Situasi tersebut menempatkan kebijakan pemerintah daerah dalam sorotan, terutama terkait konsistensi antara program pelestarian dan pengawasan terhadap aktivitas investasi. Publik pun mempertanyakan sejauh mana pengawasan terhadap implementasi regulasi, termasuk Peraturan Menteri yang mengatur perlindungan kawasan hutan dan ekosistem pesisir.
Secara normatif, regulasi telah memberikan rambu yang jelas terkait perlindungan kawasan mangrove, termasuk pembatasan alih fungsi lahan serta kewajiban menjaga keberlanjutan lingkungan. Namun dalam praktiknya, efektivitas pengawasan kerap menjadi tantangan, terlebih ketika berhadapan dengan proyek strategis yang melibatkan kepentingan ekonomi besar.
Pengawasan lintas sektor menjadi kunci dalam memastikan bahwa kebijakan tidak hanya berhenti di atas kertas. Keterlibatan pemerintah pusat, daerah, hingga lembaga pengawas independen diperlukan untuk menjamin tidak adanya pelanggaran terhadap aturan yang berlaku.
Di tengah situasi ini, transparansi menjadi tuntutan utama. Publik berhak mengetahui proses perizinan, analisis dampak lingkungan (AMDAL), serta langkah mitigasi yang dilakukan oleh pihak pengembang. Tanpa keterbukaan, kepercayaan masyarakat terhadap komitmen pelestarian lingkungan berpotensi terus menurun.
Lebih jauh, polemik ini juga menjadi ujian bagi arah pembangunan Bali ke depan. Apakah tetap berpegang pada prinsip keberlanjutan berbasis kearifan lokal, atau bergeser pada orientasi investasi yang berisiko mengorbankan lingkungan.
Sejumlah pihak pun mulai mendorong penguatan pengawasan serta evaluasi menyeluruh terhadap proyek-proyek di kawasan sensitif lingkungan. Langkah ini dinilai penting untuk memastikan bahwa pembangunan tidak melampaui batas daya dukung alam.
Pada akhirnya, keseimbangan antara pembangunan dan pelestarian bukan sekadar wacana, melainkan komitmen yang harus diwujudkan secara nyata. Penanaman mangrove tidak cukup menjadi simbol, jika di saat yang sama terjadi dugaan kerusakan ekosistem yang belum terselesaikan.

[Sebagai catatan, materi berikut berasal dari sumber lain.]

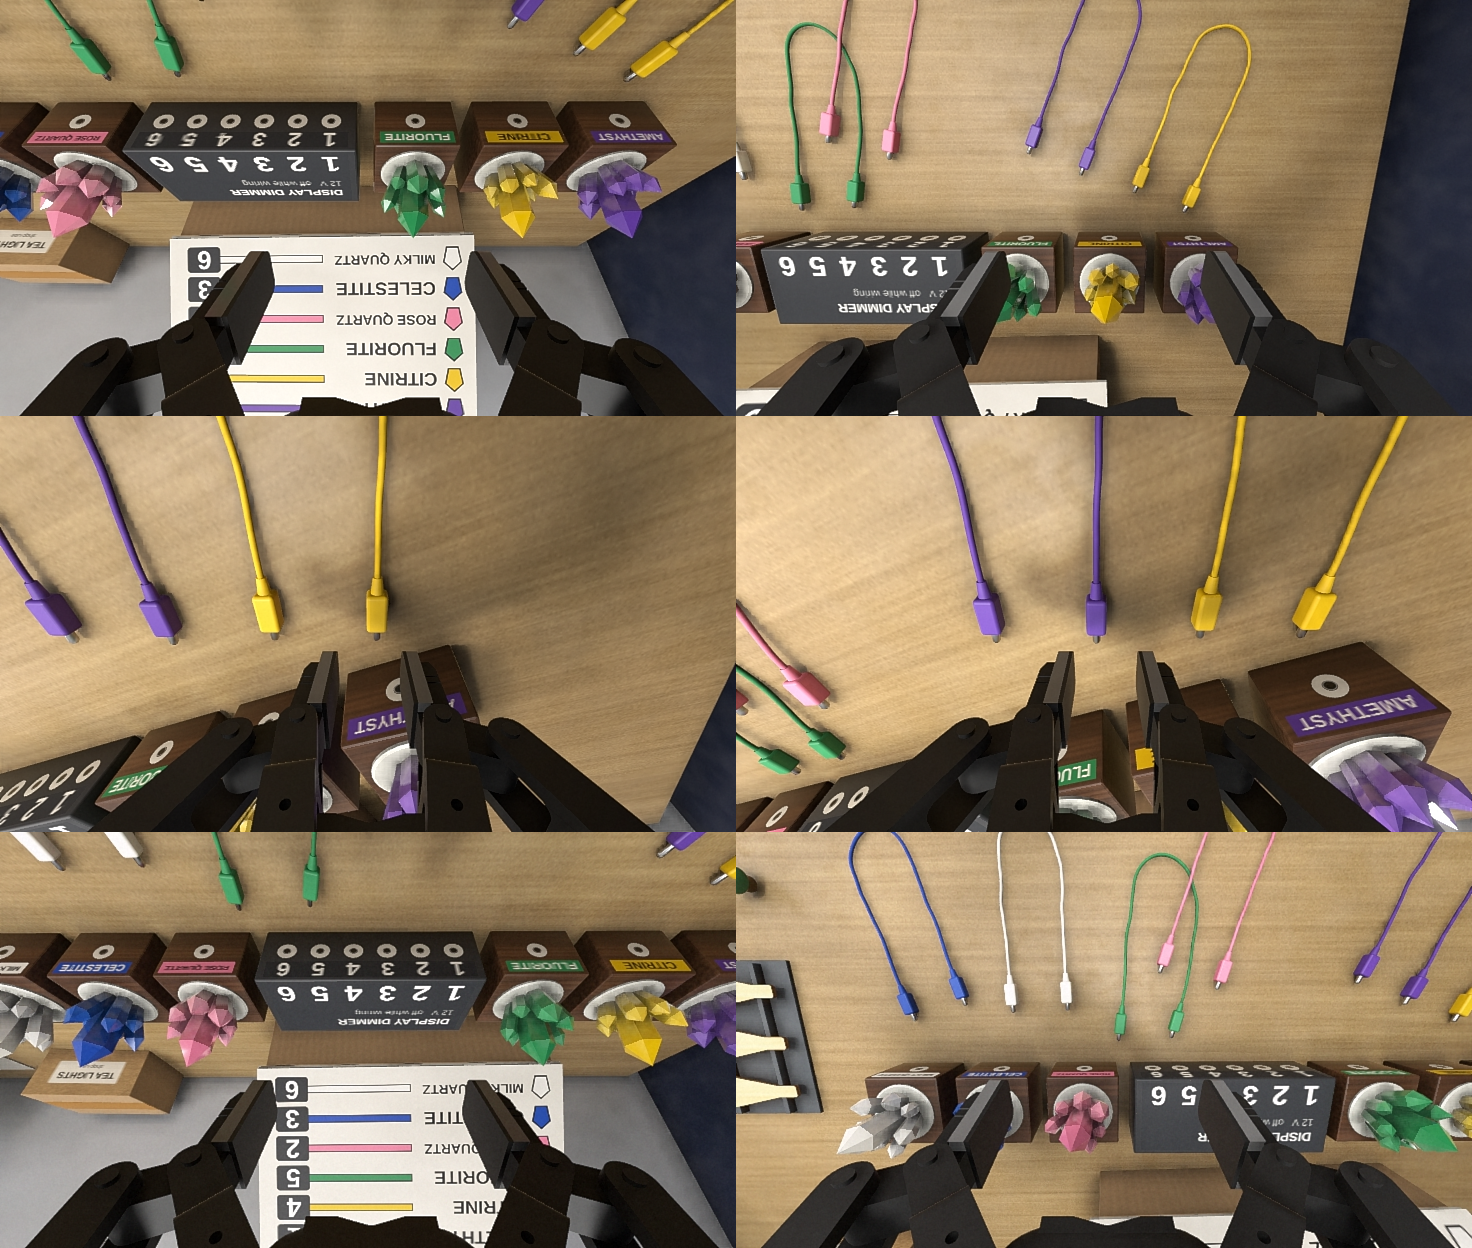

Publik kini menanti langkah tegas dan terukur dari pemerintah. Alam Bali adalah aset yang tidak tergantikan, dan menjaganya merupakan tanggung jawab bersama.
Sementara itu, Gubernur Bali Wayan Koster ditemui usai pelantikan Kadin Provinsi Bali di Gedung Art Center, enggan memberikan jawaban.